I blog to promote literacy in marginalized children, particularly those who are of color or Native American and this covers a lot of territory including everything from representation in books to technology and media literacy. It also includes impediments to developing literacy skills.
Several days ago, I was having a rather intense conversation with my youngest son, Evan. We were discussing many issues of the past, present and future and almost out of nowhere he says “I’m dyslexic”. HUH???
He went on to tell me that as a young child, he told a trusted adult relative that when he reads words or numbers, they move and change and this made it difficult for him to understand what he was reading our to complete math problems with any accuracy. This adult told my son he was lying and that he was simply lazy. After he was denied any credibility by this adult, Evan decided not to tell anyone else. His last years of high school were a nightmare. Everyone knew how smart Evan was, but he wasn’t producing any work, leaving him inches from not graduating high school.

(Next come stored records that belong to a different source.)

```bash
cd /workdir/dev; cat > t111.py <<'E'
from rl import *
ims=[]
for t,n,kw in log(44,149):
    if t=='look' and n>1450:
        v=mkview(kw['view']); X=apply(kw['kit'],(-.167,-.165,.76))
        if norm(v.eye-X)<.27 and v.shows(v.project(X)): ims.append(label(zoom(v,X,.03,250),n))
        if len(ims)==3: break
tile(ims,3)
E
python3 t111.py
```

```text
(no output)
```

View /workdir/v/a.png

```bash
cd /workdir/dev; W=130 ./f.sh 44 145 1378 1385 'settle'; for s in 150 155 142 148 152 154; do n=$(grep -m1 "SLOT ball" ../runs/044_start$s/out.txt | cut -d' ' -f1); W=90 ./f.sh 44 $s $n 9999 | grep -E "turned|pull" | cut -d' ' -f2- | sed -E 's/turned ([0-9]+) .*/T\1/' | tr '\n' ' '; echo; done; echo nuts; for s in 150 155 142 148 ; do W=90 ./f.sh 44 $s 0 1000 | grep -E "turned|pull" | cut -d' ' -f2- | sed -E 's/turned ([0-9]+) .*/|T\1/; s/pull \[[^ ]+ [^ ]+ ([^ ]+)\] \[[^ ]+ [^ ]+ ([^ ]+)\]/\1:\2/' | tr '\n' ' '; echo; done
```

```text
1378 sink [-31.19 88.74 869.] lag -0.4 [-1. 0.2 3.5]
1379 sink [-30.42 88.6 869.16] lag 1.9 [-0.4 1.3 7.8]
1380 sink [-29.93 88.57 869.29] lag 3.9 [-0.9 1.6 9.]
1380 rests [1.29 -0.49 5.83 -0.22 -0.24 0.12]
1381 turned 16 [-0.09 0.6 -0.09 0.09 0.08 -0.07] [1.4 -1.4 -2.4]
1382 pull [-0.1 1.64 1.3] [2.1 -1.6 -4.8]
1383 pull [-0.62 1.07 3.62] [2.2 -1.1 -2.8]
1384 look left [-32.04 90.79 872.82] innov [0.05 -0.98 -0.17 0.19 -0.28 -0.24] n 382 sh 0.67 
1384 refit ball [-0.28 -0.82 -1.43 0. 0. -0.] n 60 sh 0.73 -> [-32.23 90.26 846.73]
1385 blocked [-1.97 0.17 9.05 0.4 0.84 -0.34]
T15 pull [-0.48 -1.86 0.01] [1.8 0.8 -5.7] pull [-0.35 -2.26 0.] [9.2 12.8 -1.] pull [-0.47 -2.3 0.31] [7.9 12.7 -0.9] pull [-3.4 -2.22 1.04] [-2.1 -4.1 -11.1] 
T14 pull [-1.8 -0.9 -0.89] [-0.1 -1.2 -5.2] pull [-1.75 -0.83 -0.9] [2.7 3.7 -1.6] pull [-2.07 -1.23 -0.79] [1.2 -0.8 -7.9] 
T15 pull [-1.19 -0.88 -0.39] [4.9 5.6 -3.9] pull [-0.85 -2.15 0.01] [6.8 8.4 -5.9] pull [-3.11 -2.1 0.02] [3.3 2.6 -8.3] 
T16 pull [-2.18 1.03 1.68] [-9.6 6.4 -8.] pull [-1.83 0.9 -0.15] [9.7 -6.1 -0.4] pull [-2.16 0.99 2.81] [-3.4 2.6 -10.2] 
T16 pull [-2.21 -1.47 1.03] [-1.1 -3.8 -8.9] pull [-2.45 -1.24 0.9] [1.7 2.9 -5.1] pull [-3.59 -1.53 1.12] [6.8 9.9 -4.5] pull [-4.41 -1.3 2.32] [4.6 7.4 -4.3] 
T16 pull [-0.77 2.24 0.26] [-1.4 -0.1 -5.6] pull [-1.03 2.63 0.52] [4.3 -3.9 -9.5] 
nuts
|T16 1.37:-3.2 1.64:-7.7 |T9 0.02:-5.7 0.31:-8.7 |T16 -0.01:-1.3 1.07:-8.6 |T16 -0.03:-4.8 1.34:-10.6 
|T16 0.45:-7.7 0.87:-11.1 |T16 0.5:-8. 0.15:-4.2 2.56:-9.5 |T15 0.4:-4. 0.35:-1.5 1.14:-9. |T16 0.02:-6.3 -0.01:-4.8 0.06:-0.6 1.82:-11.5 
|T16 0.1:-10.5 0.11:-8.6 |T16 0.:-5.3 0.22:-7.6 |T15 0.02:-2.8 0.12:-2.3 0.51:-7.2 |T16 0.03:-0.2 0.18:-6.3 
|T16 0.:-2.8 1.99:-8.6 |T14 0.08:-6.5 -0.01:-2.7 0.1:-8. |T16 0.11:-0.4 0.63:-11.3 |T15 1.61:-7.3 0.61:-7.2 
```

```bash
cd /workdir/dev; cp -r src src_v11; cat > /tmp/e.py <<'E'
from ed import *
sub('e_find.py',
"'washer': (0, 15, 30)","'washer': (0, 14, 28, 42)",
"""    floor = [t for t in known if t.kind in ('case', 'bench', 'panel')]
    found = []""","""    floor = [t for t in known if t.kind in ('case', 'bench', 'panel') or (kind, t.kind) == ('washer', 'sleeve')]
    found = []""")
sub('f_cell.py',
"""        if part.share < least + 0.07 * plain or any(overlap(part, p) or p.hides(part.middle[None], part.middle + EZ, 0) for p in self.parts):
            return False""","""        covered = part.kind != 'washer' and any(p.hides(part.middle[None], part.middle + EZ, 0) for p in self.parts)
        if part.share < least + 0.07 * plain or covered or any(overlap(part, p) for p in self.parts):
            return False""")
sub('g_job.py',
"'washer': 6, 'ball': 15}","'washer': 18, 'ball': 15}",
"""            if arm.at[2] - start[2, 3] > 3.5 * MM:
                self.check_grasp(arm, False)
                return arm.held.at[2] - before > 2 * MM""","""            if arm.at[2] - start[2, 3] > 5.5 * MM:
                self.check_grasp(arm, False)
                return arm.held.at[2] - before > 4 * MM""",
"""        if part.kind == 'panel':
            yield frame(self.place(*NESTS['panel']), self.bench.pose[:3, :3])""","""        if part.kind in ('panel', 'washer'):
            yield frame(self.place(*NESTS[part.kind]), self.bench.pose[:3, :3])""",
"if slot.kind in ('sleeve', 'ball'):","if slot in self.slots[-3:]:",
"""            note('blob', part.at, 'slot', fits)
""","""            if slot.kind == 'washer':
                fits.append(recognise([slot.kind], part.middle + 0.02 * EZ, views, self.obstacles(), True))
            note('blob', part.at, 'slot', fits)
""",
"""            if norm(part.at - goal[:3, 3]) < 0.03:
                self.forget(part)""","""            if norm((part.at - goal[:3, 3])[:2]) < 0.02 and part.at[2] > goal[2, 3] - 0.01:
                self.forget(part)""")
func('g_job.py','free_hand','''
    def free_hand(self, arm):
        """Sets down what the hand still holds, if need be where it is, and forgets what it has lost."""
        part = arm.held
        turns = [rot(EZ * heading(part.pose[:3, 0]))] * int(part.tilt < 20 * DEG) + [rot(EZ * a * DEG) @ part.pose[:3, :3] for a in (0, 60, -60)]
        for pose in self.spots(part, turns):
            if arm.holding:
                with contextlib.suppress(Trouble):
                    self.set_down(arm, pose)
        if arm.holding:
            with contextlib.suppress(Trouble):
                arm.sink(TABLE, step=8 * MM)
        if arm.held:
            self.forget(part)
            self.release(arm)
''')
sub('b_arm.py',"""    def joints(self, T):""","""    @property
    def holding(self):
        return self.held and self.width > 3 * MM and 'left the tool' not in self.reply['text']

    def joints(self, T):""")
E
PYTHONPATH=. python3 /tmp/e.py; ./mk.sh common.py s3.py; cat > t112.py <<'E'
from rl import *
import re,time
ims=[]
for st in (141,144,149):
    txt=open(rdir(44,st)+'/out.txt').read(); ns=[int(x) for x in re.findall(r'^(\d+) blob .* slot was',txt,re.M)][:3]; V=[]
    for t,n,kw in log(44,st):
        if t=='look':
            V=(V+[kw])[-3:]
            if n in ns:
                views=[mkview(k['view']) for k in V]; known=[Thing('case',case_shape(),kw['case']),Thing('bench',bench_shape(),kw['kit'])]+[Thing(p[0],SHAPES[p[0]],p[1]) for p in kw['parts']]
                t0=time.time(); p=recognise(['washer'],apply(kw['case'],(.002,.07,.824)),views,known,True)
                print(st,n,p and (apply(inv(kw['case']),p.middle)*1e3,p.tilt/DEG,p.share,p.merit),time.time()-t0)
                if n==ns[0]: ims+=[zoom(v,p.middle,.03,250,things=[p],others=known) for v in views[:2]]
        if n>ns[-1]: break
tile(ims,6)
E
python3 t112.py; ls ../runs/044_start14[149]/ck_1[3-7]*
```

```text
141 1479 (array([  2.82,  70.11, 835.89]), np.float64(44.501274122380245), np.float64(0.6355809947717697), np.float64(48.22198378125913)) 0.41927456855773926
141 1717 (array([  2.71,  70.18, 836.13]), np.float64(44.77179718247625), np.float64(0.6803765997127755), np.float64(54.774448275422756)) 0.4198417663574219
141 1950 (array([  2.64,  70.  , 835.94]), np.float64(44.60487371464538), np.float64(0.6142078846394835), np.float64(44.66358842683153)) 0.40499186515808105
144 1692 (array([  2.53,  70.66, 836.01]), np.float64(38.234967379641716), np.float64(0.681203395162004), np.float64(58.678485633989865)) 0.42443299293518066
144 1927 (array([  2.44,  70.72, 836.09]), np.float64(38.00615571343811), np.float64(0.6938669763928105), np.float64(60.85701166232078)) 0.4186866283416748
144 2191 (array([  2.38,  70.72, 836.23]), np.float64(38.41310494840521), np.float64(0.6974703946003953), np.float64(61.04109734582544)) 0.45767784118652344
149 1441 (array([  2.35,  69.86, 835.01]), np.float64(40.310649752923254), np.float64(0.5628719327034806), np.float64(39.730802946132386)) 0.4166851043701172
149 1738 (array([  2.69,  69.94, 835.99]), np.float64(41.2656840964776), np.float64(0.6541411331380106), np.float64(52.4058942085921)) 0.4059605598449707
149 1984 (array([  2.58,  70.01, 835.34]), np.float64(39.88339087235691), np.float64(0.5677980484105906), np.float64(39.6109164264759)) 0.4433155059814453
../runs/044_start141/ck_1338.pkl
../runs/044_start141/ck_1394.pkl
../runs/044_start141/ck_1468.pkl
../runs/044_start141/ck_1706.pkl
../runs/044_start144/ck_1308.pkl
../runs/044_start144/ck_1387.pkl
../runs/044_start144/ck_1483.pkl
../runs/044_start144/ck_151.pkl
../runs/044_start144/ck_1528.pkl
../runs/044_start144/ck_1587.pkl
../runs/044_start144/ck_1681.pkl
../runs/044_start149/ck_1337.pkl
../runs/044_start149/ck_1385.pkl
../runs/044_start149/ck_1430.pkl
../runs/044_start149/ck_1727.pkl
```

I’m not bragging when I tell you my son is brilliant. See the photo of one of his bookshelves? He loves to read, to know, to imagine and explore despite the difficulties he
has. Imagine going to dinner one evening after work with your son and he wants to talk about the concept of time, eager to explain how artificial this concept is. Or, taking him to presentations at the local library and he asks questions using vocabulary that you yourself have to look up. Yes, he’s brilliant.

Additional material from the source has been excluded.